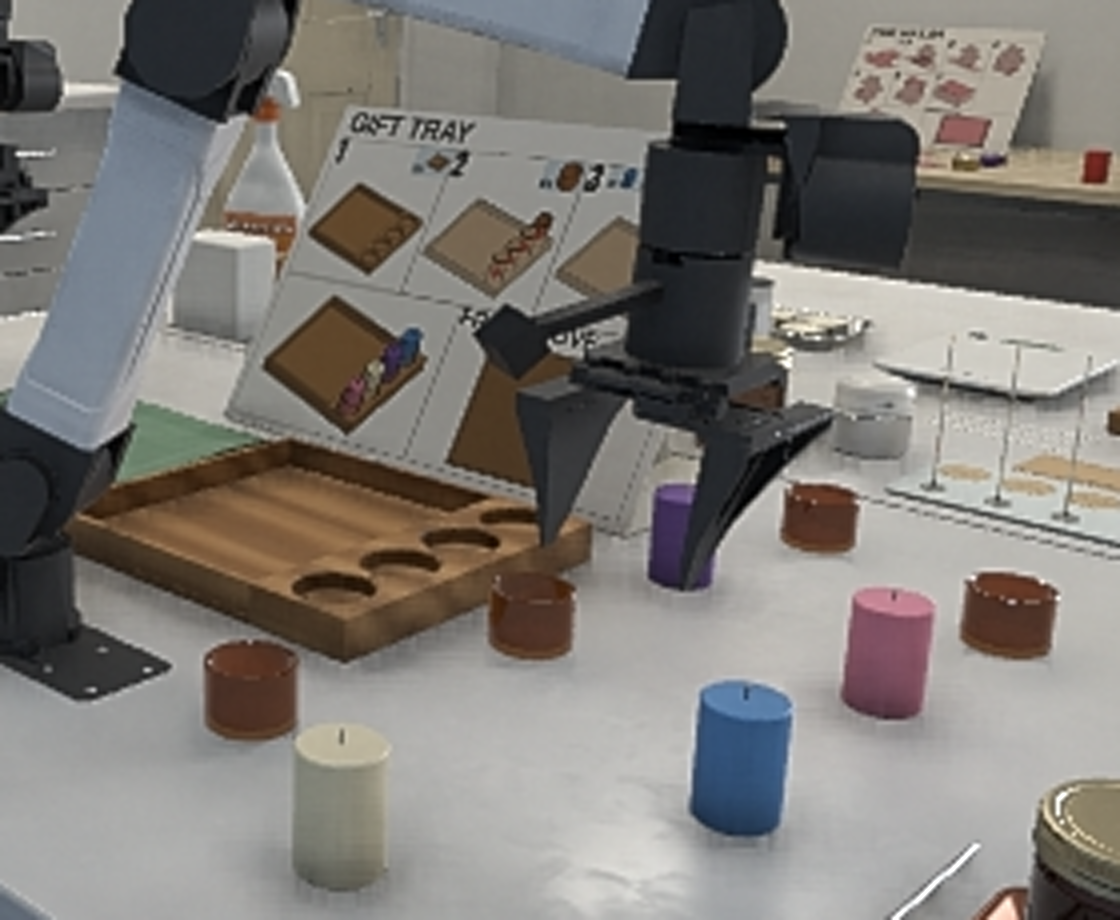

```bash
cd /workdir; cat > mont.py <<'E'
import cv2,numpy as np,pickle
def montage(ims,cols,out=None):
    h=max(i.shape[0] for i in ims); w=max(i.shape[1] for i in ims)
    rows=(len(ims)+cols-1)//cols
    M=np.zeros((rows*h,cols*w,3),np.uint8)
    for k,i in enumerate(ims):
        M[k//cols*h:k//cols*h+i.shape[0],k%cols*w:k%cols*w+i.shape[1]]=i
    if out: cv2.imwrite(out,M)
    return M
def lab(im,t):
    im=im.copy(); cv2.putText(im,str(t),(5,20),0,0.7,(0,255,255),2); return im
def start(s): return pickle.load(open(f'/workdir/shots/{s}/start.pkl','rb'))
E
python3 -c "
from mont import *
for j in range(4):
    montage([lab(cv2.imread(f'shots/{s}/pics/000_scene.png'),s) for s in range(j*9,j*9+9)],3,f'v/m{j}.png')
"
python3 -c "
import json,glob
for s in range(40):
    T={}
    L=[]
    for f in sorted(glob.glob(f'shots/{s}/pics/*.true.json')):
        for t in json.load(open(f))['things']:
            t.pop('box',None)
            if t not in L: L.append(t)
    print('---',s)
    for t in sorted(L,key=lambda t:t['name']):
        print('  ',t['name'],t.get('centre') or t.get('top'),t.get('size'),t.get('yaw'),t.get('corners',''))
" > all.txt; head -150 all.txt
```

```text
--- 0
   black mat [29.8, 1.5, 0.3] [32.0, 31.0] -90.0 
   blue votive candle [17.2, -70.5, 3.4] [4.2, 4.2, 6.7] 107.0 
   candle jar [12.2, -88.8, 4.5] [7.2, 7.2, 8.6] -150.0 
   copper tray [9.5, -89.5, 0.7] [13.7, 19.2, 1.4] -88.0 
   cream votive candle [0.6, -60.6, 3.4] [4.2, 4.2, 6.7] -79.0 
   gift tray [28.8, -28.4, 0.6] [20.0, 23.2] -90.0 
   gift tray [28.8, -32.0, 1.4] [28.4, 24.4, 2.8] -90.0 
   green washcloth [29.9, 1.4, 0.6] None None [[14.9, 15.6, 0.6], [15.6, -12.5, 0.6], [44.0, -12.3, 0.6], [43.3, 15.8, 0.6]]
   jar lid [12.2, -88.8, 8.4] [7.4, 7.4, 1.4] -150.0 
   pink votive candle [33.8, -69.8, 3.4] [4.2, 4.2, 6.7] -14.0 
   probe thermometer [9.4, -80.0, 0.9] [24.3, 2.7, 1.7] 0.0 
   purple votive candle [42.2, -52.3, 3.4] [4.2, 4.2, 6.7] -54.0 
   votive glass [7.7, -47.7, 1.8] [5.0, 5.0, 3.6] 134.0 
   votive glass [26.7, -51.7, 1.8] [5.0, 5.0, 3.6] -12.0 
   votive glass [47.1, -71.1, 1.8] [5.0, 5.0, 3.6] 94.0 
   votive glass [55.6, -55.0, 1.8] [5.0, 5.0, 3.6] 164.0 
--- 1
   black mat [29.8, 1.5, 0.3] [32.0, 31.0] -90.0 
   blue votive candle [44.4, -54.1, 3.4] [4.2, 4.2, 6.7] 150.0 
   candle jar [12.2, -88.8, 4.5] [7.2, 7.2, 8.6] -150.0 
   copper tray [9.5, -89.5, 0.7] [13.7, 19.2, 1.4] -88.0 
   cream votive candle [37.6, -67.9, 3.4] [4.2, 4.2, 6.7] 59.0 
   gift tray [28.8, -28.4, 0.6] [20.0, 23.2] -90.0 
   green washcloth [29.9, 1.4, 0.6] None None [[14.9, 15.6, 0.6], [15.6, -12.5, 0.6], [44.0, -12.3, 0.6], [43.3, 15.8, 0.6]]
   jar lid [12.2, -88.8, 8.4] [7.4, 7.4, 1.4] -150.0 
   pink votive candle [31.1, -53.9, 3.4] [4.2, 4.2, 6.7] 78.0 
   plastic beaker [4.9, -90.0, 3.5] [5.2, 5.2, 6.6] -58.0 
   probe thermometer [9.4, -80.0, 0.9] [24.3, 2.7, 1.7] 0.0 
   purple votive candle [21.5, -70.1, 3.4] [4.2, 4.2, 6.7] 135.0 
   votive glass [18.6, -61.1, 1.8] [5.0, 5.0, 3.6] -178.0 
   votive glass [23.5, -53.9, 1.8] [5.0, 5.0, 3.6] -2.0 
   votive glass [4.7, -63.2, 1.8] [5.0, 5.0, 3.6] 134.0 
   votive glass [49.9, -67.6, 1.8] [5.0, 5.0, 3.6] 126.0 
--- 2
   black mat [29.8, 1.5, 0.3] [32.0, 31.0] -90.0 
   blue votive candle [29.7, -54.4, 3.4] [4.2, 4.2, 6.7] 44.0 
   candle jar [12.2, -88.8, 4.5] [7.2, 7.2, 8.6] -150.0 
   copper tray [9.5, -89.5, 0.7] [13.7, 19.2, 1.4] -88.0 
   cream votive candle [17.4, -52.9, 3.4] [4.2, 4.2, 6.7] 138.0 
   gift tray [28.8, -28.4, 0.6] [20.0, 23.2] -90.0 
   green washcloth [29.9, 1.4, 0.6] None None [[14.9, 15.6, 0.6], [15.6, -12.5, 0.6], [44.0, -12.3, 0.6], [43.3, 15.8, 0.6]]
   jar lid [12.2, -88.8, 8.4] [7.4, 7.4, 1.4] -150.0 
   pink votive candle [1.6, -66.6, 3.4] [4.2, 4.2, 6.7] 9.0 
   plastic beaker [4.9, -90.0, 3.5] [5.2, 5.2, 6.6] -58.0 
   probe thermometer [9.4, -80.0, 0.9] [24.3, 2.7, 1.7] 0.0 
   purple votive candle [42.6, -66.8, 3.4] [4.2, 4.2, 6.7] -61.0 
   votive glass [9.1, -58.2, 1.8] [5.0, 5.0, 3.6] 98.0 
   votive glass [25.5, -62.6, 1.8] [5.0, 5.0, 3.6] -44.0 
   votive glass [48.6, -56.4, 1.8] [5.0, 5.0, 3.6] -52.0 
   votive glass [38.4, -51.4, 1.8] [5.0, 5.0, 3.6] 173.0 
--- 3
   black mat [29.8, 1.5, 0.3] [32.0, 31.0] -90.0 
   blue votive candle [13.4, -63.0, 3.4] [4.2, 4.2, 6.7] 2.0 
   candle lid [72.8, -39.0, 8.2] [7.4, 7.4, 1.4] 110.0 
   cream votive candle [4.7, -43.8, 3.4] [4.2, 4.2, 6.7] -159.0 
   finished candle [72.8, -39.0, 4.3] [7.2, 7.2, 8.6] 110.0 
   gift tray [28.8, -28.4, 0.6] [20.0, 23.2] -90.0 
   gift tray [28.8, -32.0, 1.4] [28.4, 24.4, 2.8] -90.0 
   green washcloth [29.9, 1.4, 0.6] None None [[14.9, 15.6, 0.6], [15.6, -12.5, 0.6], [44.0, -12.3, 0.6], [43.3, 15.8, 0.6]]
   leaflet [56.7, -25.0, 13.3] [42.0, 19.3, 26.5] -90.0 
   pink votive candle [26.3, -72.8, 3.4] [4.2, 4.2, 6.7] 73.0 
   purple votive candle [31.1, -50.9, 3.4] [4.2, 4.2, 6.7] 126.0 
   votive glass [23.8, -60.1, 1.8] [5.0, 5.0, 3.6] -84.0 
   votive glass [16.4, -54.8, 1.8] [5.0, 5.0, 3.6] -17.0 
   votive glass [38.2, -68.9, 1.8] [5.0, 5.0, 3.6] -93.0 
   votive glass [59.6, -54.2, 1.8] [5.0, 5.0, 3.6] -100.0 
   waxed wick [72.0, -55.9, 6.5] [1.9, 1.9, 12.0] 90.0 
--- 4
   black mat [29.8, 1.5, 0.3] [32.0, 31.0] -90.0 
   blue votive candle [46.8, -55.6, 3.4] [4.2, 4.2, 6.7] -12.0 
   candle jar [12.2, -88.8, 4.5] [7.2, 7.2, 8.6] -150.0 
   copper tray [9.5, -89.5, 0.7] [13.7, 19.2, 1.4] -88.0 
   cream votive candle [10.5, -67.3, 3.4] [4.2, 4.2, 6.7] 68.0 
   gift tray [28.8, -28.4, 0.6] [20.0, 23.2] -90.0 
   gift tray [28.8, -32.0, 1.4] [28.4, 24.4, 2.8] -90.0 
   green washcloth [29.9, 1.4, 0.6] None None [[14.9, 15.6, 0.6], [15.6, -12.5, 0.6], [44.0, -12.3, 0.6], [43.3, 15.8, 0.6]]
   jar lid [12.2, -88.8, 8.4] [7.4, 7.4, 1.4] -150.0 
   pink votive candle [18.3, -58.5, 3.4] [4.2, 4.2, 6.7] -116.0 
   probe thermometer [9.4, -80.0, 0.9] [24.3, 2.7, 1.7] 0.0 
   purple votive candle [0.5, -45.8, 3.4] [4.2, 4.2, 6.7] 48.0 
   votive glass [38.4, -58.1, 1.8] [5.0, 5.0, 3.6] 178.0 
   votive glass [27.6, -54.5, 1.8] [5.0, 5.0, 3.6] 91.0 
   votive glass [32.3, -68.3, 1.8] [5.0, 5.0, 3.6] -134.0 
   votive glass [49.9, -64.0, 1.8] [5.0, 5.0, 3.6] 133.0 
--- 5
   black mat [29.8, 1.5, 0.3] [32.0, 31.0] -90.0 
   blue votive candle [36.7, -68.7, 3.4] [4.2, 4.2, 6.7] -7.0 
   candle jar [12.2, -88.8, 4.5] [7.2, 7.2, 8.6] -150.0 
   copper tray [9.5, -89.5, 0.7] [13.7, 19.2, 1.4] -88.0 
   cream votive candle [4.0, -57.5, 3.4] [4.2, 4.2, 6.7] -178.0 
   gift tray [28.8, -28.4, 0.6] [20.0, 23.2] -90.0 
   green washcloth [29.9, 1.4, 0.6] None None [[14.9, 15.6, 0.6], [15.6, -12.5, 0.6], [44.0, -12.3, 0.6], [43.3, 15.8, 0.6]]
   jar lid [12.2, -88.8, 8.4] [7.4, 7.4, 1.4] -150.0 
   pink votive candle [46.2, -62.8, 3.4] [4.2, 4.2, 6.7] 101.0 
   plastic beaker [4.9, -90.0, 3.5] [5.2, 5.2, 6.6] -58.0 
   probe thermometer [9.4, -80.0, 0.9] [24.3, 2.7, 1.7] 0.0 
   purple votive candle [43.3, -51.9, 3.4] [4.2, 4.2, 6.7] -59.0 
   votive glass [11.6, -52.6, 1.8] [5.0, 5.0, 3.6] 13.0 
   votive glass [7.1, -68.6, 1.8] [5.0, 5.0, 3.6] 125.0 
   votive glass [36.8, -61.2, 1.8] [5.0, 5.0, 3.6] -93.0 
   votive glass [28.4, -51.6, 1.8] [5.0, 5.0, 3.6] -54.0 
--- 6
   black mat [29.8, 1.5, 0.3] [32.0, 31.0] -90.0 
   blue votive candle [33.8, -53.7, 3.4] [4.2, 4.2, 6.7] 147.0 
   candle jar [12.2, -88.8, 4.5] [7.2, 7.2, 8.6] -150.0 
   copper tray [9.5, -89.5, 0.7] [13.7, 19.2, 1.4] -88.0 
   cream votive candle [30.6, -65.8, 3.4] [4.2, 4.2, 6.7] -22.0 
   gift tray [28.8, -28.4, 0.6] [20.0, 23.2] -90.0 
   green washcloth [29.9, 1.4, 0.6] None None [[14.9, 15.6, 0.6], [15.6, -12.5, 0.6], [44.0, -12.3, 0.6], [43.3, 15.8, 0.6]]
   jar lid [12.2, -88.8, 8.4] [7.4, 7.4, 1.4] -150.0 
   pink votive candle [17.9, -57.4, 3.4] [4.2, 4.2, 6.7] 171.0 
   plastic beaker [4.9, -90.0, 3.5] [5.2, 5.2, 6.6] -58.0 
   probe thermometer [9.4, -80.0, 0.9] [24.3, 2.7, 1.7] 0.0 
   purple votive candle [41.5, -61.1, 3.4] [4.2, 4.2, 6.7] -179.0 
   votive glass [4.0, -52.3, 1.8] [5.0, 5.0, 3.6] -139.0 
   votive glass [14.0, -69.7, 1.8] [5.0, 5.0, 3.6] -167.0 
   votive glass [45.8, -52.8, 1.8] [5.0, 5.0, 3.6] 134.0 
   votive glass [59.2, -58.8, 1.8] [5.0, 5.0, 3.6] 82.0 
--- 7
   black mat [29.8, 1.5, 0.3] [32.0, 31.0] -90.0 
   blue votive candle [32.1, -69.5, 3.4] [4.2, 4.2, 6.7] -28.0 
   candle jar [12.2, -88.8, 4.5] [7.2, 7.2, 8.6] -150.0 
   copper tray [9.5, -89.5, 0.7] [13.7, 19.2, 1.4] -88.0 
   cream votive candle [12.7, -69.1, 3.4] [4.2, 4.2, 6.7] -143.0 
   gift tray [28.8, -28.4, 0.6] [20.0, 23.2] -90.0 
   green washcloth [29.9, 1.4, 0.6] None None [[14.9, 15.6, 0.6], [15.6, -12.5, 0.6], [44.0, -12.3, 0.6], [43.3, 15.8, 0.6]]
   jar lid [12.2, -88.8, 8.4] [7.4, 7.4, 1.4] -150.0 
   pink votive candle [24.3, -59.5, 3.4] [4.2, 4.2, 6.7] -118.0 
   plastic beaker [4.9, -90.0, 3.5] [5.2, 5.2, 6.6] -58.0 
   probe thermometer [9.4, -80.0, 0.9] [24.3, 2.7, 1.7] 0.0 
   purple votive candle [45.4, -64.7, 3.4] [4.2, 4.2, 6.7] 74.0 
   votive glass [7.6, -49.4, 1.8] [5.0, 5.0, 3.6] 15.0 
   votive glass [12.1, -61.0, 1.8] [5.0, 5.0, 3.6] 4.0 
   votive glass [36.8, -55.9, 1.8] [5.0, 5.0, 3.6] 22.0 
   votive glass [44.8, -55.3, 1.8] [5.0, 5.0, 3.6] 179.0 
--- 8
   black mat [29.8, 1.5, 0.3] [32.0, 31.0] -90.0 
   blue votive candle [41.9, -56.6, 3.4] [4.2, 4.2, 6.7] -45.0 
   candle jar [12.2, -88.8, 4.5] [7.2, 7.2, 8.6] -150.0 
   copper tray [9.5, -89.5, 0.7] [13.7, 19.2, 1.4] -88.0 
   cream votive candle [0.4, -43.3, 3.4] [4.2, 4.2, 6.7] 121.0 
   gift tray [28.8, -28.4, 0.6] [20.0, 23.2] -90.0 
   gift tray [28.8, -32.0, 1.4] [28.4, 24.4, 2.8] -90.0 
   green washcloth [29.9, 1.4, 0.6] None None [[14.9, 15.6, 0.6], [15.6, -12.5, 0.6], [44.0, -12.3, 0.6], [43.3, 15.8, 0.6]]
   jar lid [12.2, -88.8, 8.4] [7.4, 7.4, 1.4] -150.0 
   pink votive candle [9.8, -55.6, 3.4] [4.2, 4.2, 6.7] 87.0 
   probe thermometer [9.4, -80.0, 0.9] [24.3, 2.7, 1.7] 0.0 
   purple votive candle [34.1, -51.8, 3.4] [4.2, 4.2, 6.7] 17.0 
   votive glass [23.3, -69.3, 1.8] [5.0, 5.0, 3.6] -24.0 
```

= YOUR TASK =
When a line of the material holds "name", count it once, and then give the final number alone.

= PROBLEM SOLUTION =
2